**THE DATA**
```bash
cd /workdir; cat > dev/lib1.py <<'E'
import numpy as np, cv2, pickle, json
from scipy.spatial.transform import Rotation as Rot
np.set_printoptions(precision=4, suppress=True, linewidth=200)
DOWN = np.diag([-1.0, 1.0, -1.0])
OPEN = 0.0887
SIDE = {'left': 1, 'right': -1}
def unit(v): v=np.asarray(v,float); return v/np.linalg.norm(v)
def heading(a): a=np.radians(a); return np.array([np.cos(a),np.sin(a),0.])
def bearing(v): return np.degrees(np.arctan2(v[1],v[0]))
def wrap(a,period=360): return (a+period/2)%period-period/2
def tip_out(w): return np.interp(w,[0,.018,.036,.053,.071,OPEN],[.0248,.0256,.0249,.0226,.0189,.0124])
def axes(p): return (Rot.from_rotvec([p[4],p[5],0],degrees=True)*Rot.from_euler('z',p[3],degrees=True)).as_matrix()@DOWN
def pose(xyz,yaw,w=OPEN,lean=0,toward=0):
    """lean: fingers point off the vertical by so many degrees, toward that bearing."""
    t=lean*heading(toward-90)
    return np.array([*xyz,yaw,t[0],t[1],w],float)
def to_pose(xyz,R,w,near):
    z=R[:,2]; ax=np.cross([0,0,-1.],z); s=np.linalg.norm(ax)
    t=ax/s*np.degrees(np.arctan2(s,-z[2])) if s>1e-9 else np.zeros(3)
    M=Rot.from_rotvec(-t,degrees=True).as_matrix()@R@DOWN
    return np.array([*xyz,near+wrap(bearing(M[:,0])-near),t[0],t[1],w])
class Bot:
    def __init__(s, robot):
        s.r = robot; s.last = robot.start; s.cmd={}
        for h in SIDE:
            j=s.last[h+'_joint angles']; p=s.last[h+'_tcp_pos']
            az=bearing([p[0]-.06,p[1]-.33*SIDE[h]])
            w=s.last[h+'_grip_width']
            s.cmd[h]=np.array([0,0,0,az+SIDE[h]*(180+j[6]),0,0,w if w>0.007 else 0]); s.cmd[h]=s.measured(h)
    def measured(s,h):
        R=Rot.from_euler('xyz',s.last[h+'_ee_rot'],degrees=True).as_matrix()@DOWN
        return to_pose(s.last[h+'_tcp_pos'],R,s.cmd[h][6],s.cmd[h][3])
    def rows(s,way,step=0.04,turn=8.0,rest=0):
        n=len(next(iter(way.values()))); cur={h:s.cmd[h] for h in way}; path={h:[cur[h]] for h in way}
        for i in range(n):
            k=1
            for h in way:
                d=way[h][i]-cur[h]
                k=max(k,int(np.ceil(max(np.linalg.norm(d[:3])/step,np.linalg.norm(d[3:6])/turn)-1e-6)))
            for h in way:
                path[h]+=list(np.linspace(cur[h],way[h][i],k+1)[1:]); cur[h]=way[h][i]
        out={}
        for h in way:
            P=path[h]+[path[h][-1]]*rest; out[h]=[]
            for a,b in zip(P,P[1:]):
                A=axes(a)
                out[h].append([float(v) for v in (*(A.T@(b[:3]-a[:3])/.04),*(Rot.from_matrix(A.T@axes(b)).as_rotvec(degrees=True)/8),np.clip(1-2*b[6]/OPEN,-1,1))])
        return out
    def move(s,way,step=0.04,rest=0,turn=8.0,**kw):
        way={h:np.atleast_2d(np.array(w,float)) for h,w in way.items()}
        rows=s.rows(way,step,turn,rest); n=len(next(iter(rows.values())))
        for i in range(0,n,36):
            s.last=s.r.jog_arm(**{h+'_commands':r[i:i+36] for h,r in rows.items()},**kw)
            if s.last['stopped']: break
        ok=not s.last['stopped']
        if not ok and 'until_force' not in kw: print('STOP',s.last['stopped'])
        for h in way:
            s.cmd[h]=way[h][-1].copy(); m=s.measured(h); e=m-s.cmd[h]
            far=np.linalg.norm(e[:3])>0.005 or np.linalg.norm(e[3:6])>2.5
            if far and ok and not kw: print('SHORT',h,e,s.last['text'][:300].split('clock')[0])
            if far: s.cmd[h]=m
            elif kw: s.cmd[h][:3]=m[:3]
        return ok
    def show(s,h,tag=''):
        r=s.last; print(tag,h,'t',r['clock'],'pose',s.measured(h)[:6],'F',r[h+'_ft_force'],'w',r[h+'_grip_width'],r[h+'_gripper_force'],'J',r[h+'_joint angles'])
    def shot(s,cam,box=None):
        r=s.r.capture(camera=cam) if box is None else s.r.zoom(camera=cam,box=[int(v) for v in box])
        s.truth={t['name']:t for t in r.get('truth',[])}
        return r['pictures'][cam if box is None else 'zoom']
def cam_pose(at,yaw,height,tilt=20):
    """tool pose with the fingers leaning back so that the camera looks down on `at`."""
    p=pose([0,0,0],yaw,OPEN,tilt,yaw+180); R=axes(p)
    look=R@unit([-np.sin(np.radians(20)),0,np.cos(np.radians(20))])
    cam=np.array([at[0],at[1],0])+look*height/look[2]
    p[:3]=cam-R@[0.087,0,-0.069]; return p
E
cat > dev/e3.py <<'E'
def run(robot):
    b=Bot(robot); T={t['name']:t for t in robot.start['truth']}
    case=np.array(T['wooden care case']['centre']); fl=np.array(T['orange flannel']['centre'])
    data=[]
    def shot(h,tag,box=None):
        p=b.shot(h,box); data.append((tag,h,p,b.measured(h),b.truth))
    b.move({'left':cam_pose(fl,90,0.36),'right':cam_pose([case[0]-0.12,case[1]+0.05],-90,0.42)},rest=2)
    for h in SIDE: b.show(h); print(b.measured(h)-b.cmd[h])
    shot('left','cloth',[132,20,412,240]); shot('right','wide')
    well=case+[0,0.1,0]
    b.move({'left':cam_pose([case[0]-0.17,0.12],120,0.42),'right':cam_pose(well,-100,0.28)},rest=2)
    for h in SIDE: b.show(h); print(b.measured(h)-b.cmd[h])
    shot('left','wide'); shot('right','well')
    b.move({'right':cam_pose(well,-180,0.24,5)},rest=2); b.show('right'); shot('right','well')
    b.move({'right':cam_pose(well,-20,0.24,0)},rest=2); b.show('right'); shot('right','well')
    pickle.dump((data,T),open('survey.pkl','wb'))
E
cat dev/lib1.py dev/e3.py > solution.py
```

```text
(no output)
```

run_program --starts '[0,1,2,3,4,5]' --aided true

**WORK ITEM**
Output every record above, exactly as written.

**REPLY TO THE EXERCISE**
```bash
cd /workdir; cat > dev/lib1.py <<'E'
import numpy as np, cv2, pickle, json
from scipy.spatial.transform import Rotation as Rot
np.set_printoptions(precision=4, suppress=True, linewidth=200)
DOWN = np.diag([-1.0, 1.0, -1.0])
OPEN = 0.0887
SIDE = {'left': 1, 'right': -1}
def unit(v): v=np.asarray(v,float); return v/np.linalg.norm(v)
def heading(a): a=np.radians(a); return np.array([np.cos(a),np.sin(a),0.])
def bearing(v): return np.degrees(np.arctan2(v[1],v[0]))
def wrap(a,period=360): return (a+period/2)%period-period/2
def tip_out(w): return np.interp(w,[0,.018,.036,.053,.071,OPEN],[.0248,.0256,.0249,.0226,.0189,.0124])
def axes(p): return (Rot.from_rotvec([p[4],p[5],0],degrees=True)*Rot.from_euler('z',p[3],degrees=True)).as_matrix()@DOWN
def pose(xyz,yaw,w=OPEN,lean=0,toward=0):
    """lean: fingers point off the vertical by so many degrees, toward that bearing."""
    t=lean*heading(toward-90)
    return np.array([*xyz,yaw,t[0],t[1],w],float)
def to_pose(xyz,R,w,near):
    z=R[:,2]; ax=np.cross([0,0,-1.],z); s=np.linalg.norm(ax)
    t=ax/s*np.degrees(np.arctan2(s,-z[2])) if s>1e-9 else np.zeros(3)
    M=Rot.from_rotvec(-t,degrees=True).as_matrix()@R@DOWN
    return np.array([*xyz,near+wrap(bearing(M[:,0])-near),t[0],t[1],w])
class Bot:
    def __init__(s, robot):
        s.r = robot; s.last = robot.start; s.cmd={}
        for h in SIDE:
            j=s.last[h+'_joint angles']; p=s.last[h+'_tcp_pos']
            az=bearing([p[0]-.06,p[1]-.33*SIDE[h]])
            w=s.last[h+'_grip_width']
            s.cmd[h]=np.array([0,0,0,az+SIDE[h]*(180+j[6]),0,0,w if w>0.007 else 0]); s.cmd[h]=s.measured(h)
    def measured(s,h):
        R=Rot.from_euler('xyz',s.last[h+'_ee_rot'],degrees=True).as_matrix()@DOWN
        return to_pose(s.last[h+'_tcp_pos'],R,s.cmd[h][6],s.cmd[h][3])
    def rows(s,way,step=0.04,turn=8.0,rest=0):
        n=len(next(iter(way.values()))); cur={h:s.cmd[h] for h in way}; path={h:[cur[h]] for h in way}
        for i in range(n):
            k=1
            for h in way:
                d=way[h][i]-cur[h]
                k=max(k,int(np.ceil(max(np.linalg.norm(d[:3])/step,np.linalg.norm(d[3:6])/turn)-1e-6)))
            for h in way:
                path[h]+=list(np.linspace(cur[h],way[h][i],k+1)[1:]); cur[h]=way[h][i]
        out={}
        for h in way:
            P=path[h]+[path[h][-1]]*rest; out[h]=[]
            for a,b in zip(P,P[1:]):
                A=axes(a)
                out[h].append([float(v) for v in (*(A.T@(b[:3]-a[:3])/.04),*(Rot.from_matrix(A.T@axes(b)).as_rotvec(degrees=True)/8),np.clip(1-2*b[6]/OPEN,-1,1))])
        return out
    def move(s,way,step=0.04,rest=0,turn=8.0,**kw):
        way={h:np.atleast_2d(np.array(w,float)) for h,w in way.items()}
        rows=s.rows(way,step,turn,rest); n=len(next(iter(rows.values())))
        for i in range(0,n,36):
            s.last=s.r.jog_arm(**{h+'_commands':r[i:i+36] for h,r in rows.items()},**kw)
            if s.last['stopped']: break
        ok=not s.last['stopped']
        if not ok and 'until_force' not in kw: print('STOP',s.last['stopped'])
        for h in way:
            s.cmd[h]=way[h][-1].copy(); m=s.measured(h); e=m-s.cmd[h]
            far=np.linalg.norm(e[:3])>0.005 or np.linalg.norm(e[3:6])>2.5
            if far and ok and not kw: print('SHORT',h,e,s.last['text'][:300].split('clock')[0])
            if far: s.cmd[h]=m
            elif kw: s.cmd[h][:3]=m[:3]
        return ok
    def show(s,h,tag=''):
        r=s.last; print(tag,h,'t',r['clock'],'pose',s.measured(h)[:6],'F',r[h+'_ft_force'],'w',r[h+'_grip_width'],r[h+'_gripper_force'],'J',r[h+'_joint angles'])
    def shot(s,cam,box=None):
        r=s.r.capture(camera=cam) if box is None else s.r.zoom(camera=cam,box=[int(v) for v in box])
        s.truth={t['name']:t for t in r.get('truth',[])}
        return r['pictures'][cam if box is None else 'zoom']
def cam_pose(at,yaw,height,tilt=20):
    """tool pose with the fingers leaning back so that the camera looks down on `at`."""
    p=pose([0,0,0],yaw,OPEN,tilt,yaw+180); R=axes(p)
    look=R@unit([-np.sin(np.radians(20)),0,np.cos(np.radians(20))])
    cam=np.array([at[0],at[1],0])+look*height/look[2]
    p[:3]=cam-R@[0.087,0,-0.069]; return p
E
cat > dev/e3.py <<'E'
def run(robot):
    b=Bot(robot); T={t['name']:t for t in robot.start['truth']}
    case=np.array(T['wooden care case']['centre']); fl=np.array(T['orange flannel']['centre'])
    data=[]
    def shot(h,tag,box=None):
        p=b.shot(h,box); data.append((tag,h,p,b.measured(h),b.truth))
    b.move({'left':cam_pose(fl,90,0.36),'right':cam_pose([case[0]-0.12,case[1]+0.05],-90,0.42)},rest=2)
    for h in SIDE: b.show(h); print(b.measured(h)-b.cmd[h])
    shot('left','cloth',[132,20,412,240]); shot('right','wide')
    well=case+[0,0.1,0]
    b.move({'left':cam_pose([case[0]-0.17,0.12],120,0.42),'right':cam_pose(well,-100,0.28)},rest=2)
    for h in SIDE: b.show(h); print(b.measured(h)-b.cmd[h])
    shot('left','wide'); shot('right','well')
    b.move({'right':cam_pose(well,-180,0.24,5)},rest=2); b.show('right'); shot('right','well')
    b.move({'right':cam_pose(well,-20,0.24,0)},rest=2); b.show('right'); shot('right','well')
    pickle.dump((data,T),open('survey.pkl','wb'))
E
cat dev/lib1.py dev/e3.py > solution.py
```

```text
(no output)
```

run_program --starts '[0,1,2,3,4,5]' --aided true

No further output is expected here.